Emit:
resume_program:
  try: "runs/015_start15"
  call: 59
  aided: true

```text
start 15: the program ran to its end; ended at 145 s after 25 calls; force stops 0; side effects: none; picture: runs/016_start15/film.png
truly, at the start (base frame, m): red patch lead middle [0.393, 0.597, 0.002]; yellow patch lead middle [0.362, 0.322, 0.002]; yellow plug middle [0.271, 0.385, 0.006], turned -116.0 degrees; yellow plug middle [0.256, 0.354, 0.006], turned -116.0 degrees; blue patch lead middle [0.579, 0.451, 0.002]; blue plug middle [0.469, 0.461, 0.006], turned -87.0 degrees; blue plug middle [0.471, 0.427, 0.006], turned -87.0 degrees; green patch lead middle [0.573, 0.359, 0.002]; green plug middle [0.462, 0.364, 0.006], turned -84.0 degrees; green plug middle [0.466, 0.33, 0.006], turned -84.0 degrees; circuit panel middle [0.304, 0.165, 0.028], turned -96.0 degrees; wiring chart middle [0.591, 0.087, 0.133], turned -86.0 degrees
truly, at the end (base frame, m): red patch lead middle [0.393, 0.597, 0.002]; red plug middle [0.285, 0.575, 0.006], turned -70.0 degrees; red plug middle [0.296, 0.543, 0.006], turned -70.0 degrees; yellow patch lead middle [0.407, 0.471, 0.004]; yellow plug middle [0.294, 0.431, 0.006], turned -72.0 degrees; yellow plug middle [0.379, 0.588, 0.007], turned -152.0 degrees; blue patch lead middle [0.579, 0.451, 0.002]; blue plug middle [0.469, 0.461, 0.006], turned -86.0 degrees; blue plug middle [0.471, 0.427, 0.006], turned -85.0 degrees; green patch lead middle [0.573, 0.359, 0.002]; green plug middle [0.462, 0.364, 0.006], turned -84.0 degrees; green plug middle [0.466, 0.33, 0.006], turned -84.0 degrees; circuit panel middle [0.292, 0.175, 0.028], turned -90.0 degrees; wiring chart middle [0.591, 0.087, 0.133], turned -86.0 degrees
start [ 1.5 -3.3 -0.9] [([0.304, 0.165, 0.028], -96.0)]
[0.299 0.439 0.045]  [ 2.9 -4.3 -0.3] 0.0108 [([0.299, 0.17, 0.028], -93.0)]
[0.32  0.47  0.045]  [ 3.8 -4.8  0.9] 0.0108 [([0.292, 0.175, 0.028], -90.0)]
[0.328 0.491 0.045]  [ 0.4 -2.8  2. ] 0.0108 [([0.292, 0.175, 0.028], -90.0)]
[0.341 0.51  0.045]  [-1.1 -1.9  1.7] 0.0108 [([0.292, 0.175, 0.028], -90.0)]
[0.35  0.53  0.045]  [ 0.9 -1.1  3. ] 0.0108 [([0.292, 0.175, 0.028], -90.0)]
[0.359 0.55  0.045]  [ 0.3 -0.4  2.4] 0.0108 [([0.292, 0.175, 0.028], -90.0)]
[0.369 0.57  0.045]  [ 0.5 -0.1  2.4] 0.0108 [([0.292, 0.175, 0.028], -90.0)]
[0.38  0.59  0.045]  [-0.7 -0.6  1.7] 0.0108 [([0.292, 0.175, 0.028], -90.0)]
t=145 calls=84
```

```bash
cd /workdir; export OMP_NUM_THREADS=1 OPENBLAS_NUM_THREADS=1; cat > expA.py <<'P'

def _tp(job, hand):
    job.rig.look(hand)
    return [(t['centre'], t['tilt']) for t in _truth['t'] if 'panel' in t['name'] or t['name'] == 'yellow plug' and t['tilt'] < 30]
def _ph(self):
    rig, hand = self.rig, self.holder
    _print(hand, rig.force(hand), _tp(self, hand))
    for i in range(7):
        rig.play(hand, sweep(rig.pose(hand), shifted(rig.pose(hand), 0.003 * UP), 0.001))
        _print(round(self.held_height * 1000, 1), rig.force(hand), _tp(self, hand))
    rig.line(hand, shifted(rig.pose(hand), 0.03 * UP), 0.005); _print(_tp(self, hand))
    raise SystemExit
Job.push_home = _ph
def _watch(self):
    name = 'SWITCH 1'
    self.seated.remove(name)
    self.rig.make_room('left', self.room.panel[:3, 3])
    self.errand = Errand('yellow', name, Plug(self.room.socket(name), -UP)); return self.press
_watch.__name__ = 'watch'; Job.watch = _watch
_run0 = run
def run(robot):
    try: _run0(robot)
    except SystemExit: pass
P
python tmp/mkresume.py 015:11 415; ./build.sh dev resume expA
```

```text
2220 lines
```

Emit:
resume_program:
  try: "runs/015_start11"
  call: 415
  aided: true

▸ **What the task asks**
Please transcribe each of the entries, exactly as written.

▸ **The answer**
Emit:
resume_program:
  try: "runs/015_start15"
  call: 59
  aided: true

```text
start 15: the program ran to its end; ended at 145 s after 25 calls; force stops 0; side effects: none; picture: runs/016_start15/film.png
truly, at the start (base frame, m): red patch lead middle [0.393, 0.597, 0.002]; yellow patch lead middle [0.362, 0.322, 0.002]; yellow plug middle [0.271, 0.385, 0.006], turned -116.0 degrees; yellow plug middle [0.256, 0.354, 0.006], turned -116.0 degrees; blue patch lead middle [0.579, 0.451, 0.002]; blue plug middle [0.469, 0.461, 0.006], turned -87.0 degrees; blue plug middle [0.471, 0.427, 0.006], turned -87.0 degrees; green patch lead middle [0.573, 0.359, 0.002]; green plug middle [0.462, 0.364, 0.006], turned -84.0 degrees; green plug middle [0.466, 0.33, 0.006], turned -84.0 degrees; circuit panel middle [0.304, 0.165, 0.028], turned -96.0 degrees; wiring chart middle [0.591, 0.087, 0.133], turned -86.0 degrees
truly, at the end (base frame, m): red patch lead middle [0.393, 0.597, 0.002]; red plug middle [0.285, 0.575, 0.006], turned -70.0 degrees; red plug middle [0.296, 0.543, 0.006], turned -70.0 degrees; yellow patch lead middle [0.407, 0.471, 0.004]; yellow plug middle [0.294, 0.431, 0.006], turned -72.0 degrees; yellow plug middle [0.379, 0.588, 0.007], turned -152.0 degrees; blue patch lead middle [0.579, 0.451, 0.002]; blue plug middle [0.469, 0.461, 0.006], turned -86.0 degrees; blue plug middle [0.471, 0.427, 0.006], turned -85.0 degrees; green patch lead middle [0.573, 0.359, 0.002]; green plug middle [0.462, 0.364, 0.006], turned -84.0 degrees; green plug middle [0.466, 0.33, 0.006], turned -84.0 degrees; circuit panel middle [0.292, 0.175, 0.028], turned -90.0 degrees; wiring chart middle [0.591, 0.087, 0.133], turned -86.0 degrees
start [ 1.5 -3.3 -0.9] [([0.304, 0.165, 0.028], -96.0)]
[0.299 0.439 0.045]  [ 2.9 -4.3 -0.3] 0.0108 [([0.299, 0.17, 0.028], -93.0)]
[0.32  0.47  0.045]  [ 3.8 -4.8  0.9] 0.0108 [([0.292, 0.175, 0.028], -90.0)]
[0.328 0.491 0.045]  [ 0.4 -2.8  2. ] 0.0108 [([0.292, 0.175, 0.028], -90.0)]
[0.341 0.51  0.045]  [-1.1 -1.9  1.7] 0.0108 [([0.292, 0.175, 0.028], -90.0)]
[0.35  0.53  0.045]  [ 0.9 -1.1  3. ] 0.0108 [([0.292, 0.175, 0.028], -90.0)]
[0.359 0.55  0.045]  [ 0.3 -0.4  2.4] 0.0108 [([0.292, 0.175, 0.028], -90.0)]
[0.369 0.57  0.045]  [ 0.5 -0.1  2.4] 0.0108 [([0.292, 0.175, 0.028], -90.0)]
[0.38  0.59  0.045]  [-0.7 -0.6  1.7] 0.0108 [([0.292, 0.175, 0.028], -90.0)]
t=145 calls=84
```

```bash
cd /workdir; export OMP_NUM_THREADS=1 OPENBLAS_NUM_THREADS=1; cat > expA.py <<'P'

def _tp(job, hand):
    job.rig.look(hand)
    return [(t['centre'], t['tilt']) for t in _truth['t'] if 'panel' in t['name'] or t['name'] == 'yellow plug' and t['tilt'] < 30]
def _ph(self):
    rig, hand = self.rig, self.holder
    _print(hand, rig.force(hand), _tp(self, hand))
    for i in range(7):
        rig.play(hand, sweep(rig.pose(hand), shifted(rig.pose(hand), 0.003 * UP), 0.001))
        _print(round(self.held_height * 1000, 1), rig.force(hand), _tp(self, hand))
    rig.line(hand, shifted(rig.pose(hand), 0.03 * UP), 0.005); _print(_tp(self, hand))
    raise SystemExit
Job.push_home = _ph
def _watch(self):
    name = 'SWITCH 1'
    self.seated.remove(name)
    self.rig.make_room('left', self.room.panel[:3, 3])
    self.errand = Errand('yellow', name, Plug(self.room.socket(name), -UP)); return self.press
_watch.__name__ = 'watch'; Job.watch = _watch
_run0 = run
def run(robot):
    try: _run0(robot)
    except SystemExit: pass
P
python tmp/mkresume.py 015:11 415; ./build.sh dev resume expA
```

```text
2220 lines
```

Emit:
resume_program:
  try: "runs/015_start11"
  call: 415
  aided: true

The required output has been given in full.